21 décembre 2004, 02:53

Désolé de te rentrer dedans, mais tes arguments sont tellement médiocres qu’il faut vite les démolir.

1. La Commission n’est pas Big Brother ? D’abord je ne comprends pas très bien la comparaison(ce n’est pas un organe de surveillance policière).

En revanche, la Commission est bien un organe de décision non démocratique, nommé par cooptation, et qui impose des choix extrêmement liés à la personnalité et aux convictions de ses membres. Ainsi voit-on que tel commissaire s’oppose à tel gouvernement, ou à telle initiative prise par tel Etat : une personne non élue par le peuple a donc le pouvoir exorbitant de mettre un veto, voire d’imposer sa décision (son oukase) à un pays tout entier et à son gouvernement élu au suffrage universel ; ça ne vous choque pas quelque part ? Pas de problème ?

Remarquons que les commissaires en question sont TOUJOURS sur des positions ultra-libérales ; on n’entend jamais parler de conflit avec un commissaire arc-bouté sur une position de gauche. Etonnant, non ?

Quant au "contrôle" exercé par le Parlement, il est pitoyable : voyez avec quelle arrogance et mépris il a été traité par Barroso, qui a d’abord rejeté d’un revers de main l’opposition dudit parlement à Butttiglione. Le simple fait de proposer la présence d’un tel individu est déjà révélateur de la dérive en cours et une provocation ; de plus en plus la Commission est composée d’individus douteux, voire très douteux au service d’une certaine élite, de plus en plus liés aux seuls intérêts privés et à une vision dominatrice et prédatrice de la société, et non plus dévoués à l’intérêt général. Il faut être aveugle pour ne pas le voir !

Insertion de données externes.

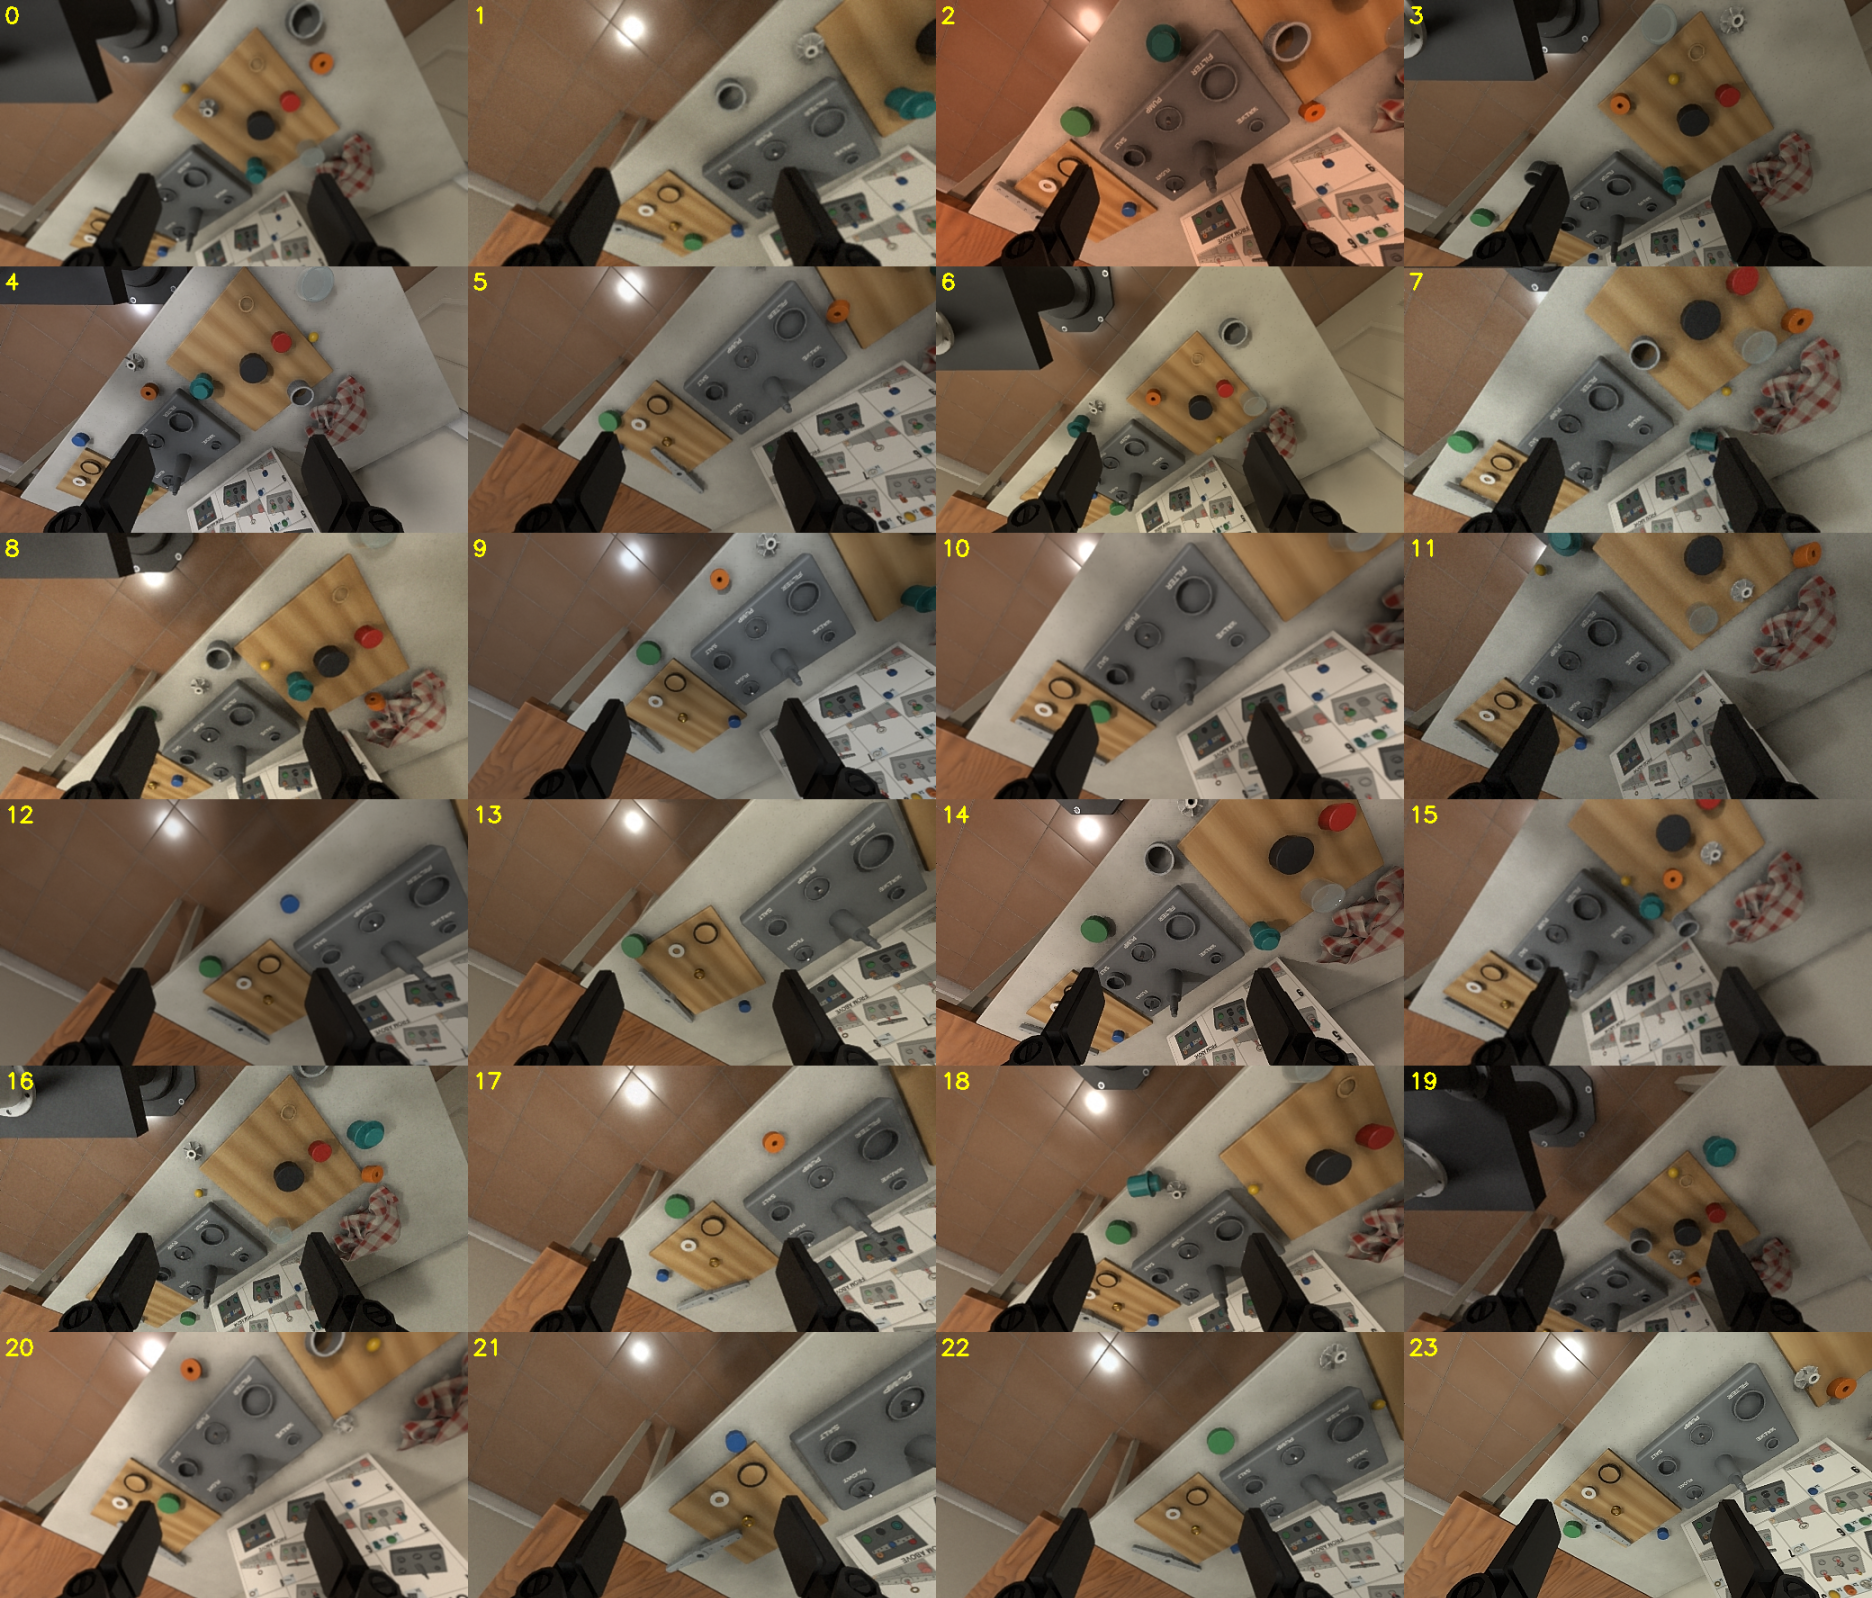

Certes, Buttiglione a finalement dû renoncer : mais à cause de quoi ? De ses orientations politiques ? Il aura fallu qu’il ait la maladresse de tenir publiquement des propos homophobes et sexistes pour que le Parlement trouve le courage et le moyen de le bouter hors de la Commission (admirons en passant le degré de bêtise que cela révèle de la part de ce type ; et il a quand même été proposé à la Commission. Ahurissant !). C’est un motif quand même assez dérisoire en regard des enjeux et des problèmes BEAUCOUP PLUS GRAVES que posait par ailleurs sa candidature eu égard à sa personnalité et ses engagements politiques, et sans rapport direct avec le poste. Cela démontre en passant le (ca)niveau de sottise et de nullité dans lequel est tombé le débat public. On l’a en fait renvoyé sur son image, sur ses opinions privées, et non sur la politique qu’il avait l’intention de promouvoir. Qu’on ait été obligé d’utiliser ce genre d’arguments pour justifier son renvoi alors qu’il y avait des motifs bien plus sérieux en regard des fonctions envisagées laisse pantois, et montre en réalité l’IMPUISSANCE FONDAMENTALE de l’Europarlement face à la Commission. Tant mieux au final en ce qui concerne Buttiglione, mais c’est en réalité très inquiétant et le problème de fond demeure. S’il avait su tenir sa langue, il serait actuellement en poste !

Comme l’est d’ailleurs finalement (en poste) la tout aussi inquiétante et controversée commissaire néerlandaise à la concurrence, qui elle a été plus prudente ! N’oublions pas le cas de la commissaire balte (lettone ou lithuanienne, je ne sais plus), convaincue de corruption dans son pays ! Et pour la bonne bouche, celui de notre commissaire français, l’inénarrable et médiocre Jacques Barrot, amnistié d’une condamnation pour corruption, le notaire qui se prend pour un économiste et pour un spécialiste des transports sans avoir jamais étudié l’économie !

Voilà déjà un tableau saisissant (d’effroi) de cette commission, en attendant d’en apprendre plus sur les autres membres. Ne serait-ce que Barroso, pour commencer.

2. Les formules "tape-à-l’oeil", dans les constitutions normales, ont un sens ; car ces constitutions les posent comme principes ; la signification en est précise et EXPLICITE, claire dans leur contexte.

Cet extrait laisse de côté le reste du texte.